Sarlat, France is a fabulous historical place. What can you see in Sarlat and Dordogne area? On the north bank of the Dordogne and a few minutes downstream from Castelnaud-la-Chapelle, is this 12th-century castle built by the Barons of Beynac. Just one look at it and you’ll understand why attackers might have been put off: It’s on a vertical limestone crag, and even now visitors have a hard time getting up there! If you make it you’ll have the pleasure of a 30-minute guided tour which brings the austere romanesque keep to life. The residences added to this monolithic structure include apartments from the 1600s, with carved woodwork and a painted ceiling still intact. See also the Salle des Etats with its renaissance fireplace and the adjoining oratory with walls entirely decorated with frescoes from the 1400s.
Originally an abbey church dating from the 11th century, the Cathedrale St-Sacerdos is a mixture of Romanesque and Gothic styles. The organ in the church is said to be one of the best preserved from the 18th century. Pop inside to hear it being played as part of a special concert or simply soak up the peace and quiet away from Sarlat’s busy squares. Nearby you can spot the a rocket-like structure called ‘lanterne des morts’, a 12th-century stone monument that is said to honour Saint Bernard, who is believed to have cured the sick by blessing their bread.

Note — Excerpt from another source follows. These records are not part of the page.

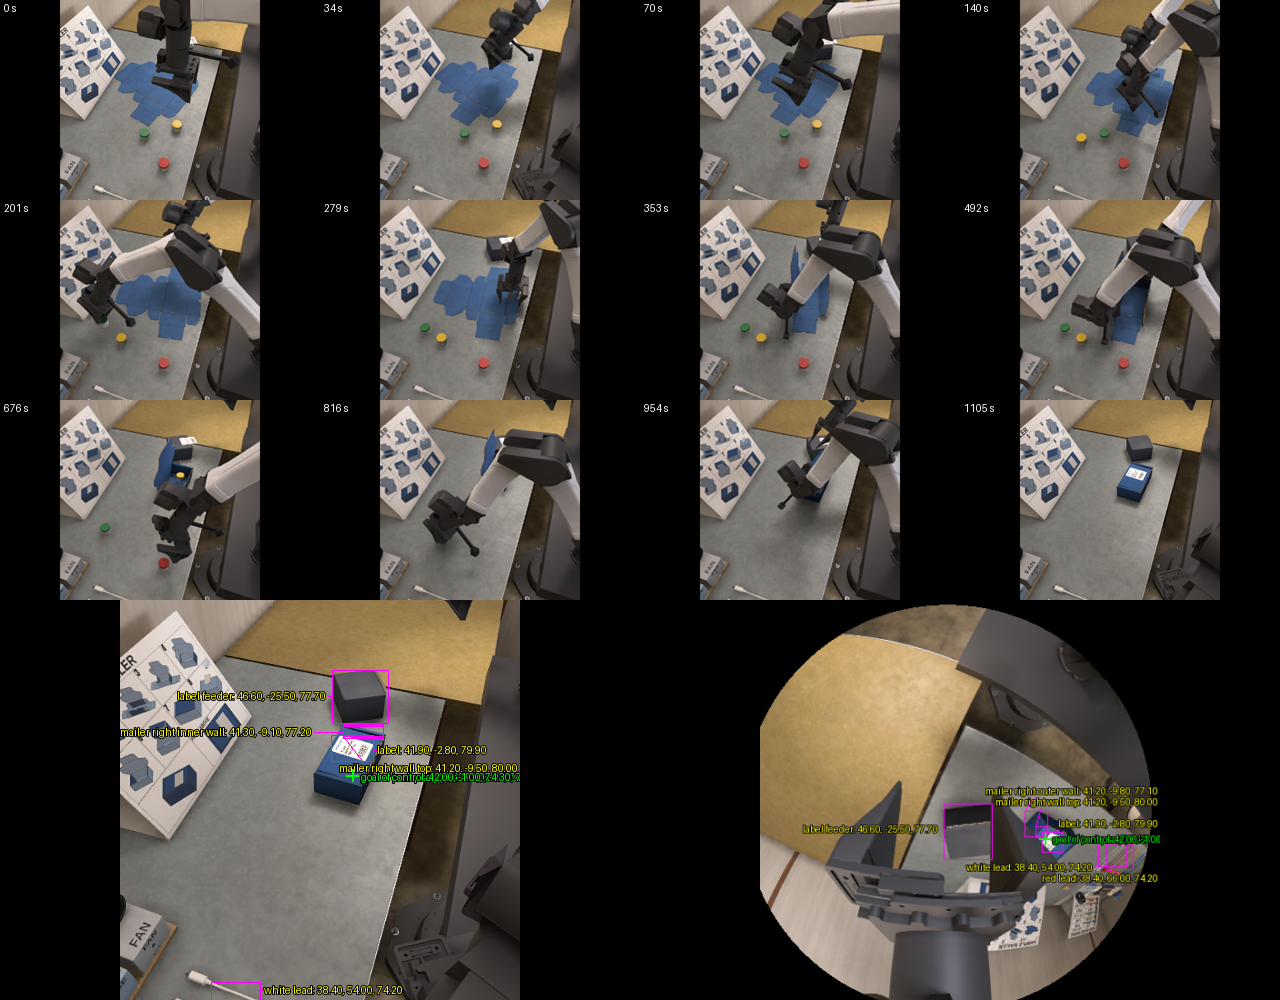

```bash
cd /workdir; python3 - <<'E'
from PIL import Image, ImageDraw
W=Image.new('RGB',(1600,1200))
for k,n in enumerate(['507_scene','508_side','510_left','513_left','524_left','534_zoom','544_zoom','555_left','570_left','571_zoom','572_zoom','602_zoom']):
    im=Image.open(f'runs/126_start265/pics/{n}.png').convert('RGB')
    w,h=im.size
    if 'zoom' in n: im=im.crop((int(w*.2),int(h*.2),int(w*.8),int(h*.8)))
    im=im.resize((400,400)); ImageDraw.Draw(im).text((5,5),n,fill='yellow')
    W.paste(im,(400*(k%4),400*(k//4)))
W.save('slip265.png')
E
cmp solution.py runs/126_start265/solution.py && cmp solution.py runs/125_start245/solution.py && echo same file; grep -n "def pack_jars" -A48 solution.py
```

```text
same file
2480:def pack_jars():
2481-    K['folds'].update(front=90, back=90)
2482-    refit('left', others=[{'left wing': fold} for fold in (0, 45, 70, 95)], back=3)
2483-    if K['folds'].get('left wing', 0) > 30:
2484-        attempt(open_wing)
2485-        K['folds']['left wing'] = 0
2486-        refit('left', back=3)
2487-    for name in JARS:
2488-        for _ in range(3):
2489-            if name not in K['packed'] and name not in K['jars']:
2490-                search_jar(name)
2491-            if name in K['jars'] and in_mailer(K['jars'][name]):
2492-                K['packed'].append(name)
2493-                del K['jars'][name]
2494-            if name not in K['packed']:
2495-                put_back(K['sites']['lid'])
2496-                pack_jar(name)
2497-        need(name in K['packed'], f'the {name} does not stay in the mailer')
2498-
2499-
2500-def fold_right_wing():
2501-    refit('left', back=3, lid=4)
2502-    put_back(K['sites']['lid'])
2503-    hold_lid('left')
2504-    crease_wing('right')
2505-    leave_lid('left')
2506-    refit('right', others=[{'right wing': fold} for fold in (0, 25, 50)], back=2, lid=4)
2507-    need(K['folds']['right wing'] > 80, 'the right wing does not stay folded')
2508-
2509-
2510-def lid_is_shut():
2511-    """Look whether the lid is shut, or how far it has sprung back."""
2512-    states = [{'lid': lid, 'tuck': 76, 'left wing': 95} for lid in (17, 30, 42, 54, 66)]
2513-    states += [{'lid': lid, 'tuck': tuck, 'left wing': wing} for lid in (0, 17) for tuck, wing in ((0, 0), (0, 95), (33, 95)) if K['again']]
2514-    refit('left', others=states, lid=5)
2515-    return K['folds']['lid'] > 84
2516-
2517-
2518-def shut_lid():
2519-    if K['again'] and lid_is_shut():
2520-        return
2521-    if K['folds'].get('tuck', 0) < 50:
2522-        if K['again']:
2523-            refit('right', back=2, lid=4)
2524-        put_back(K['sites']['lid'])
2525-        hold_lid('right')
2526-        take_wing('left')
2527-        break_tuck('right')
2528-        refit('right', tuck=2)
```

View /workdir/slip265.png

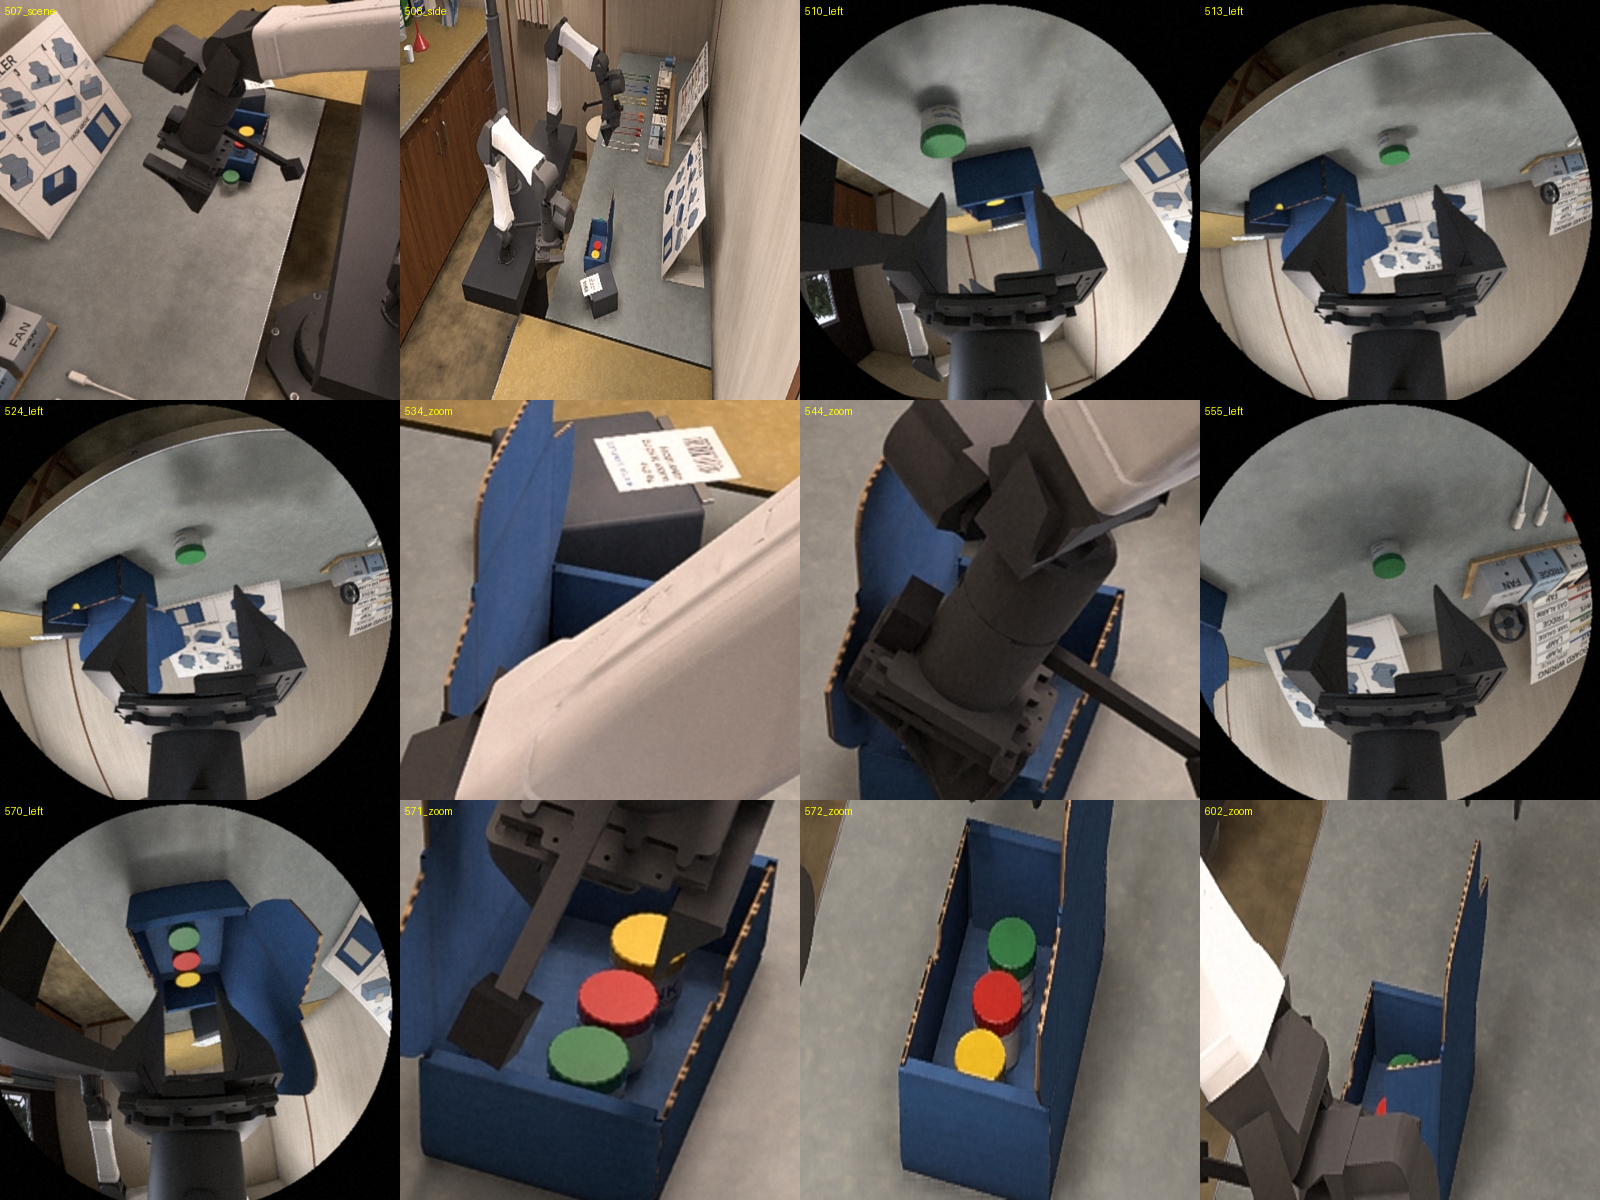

Of no relation to the Parisian 17th-century writer Cyrano de Bergerac with his misshapen nose (or the 1980s BBC detective series), this medieval river port means wine. Rosette and Monbazillac vineyards rise above the town and Pecharmant reds age in oak barrels on family-run estates on its northern fringe. In Bergerac you can taste the region’s 13 different appellations and meet local producers at the House of Wines (vins-bergerac.fr), 1 rue des Recollets. Lazing between sun-baked clearings and chestnut forests in the southern Dordogne, this town, an hour from Bergerac, was founded in 1284 for King Edward I of England. Much to the joy of flaneurs today who revel in the medieval symmetry of central place des Cornieres and its surrounding grid of streets, the bastide was built in a quadrilateral, 500 yards long and 250 yards wide. You can’t get lost.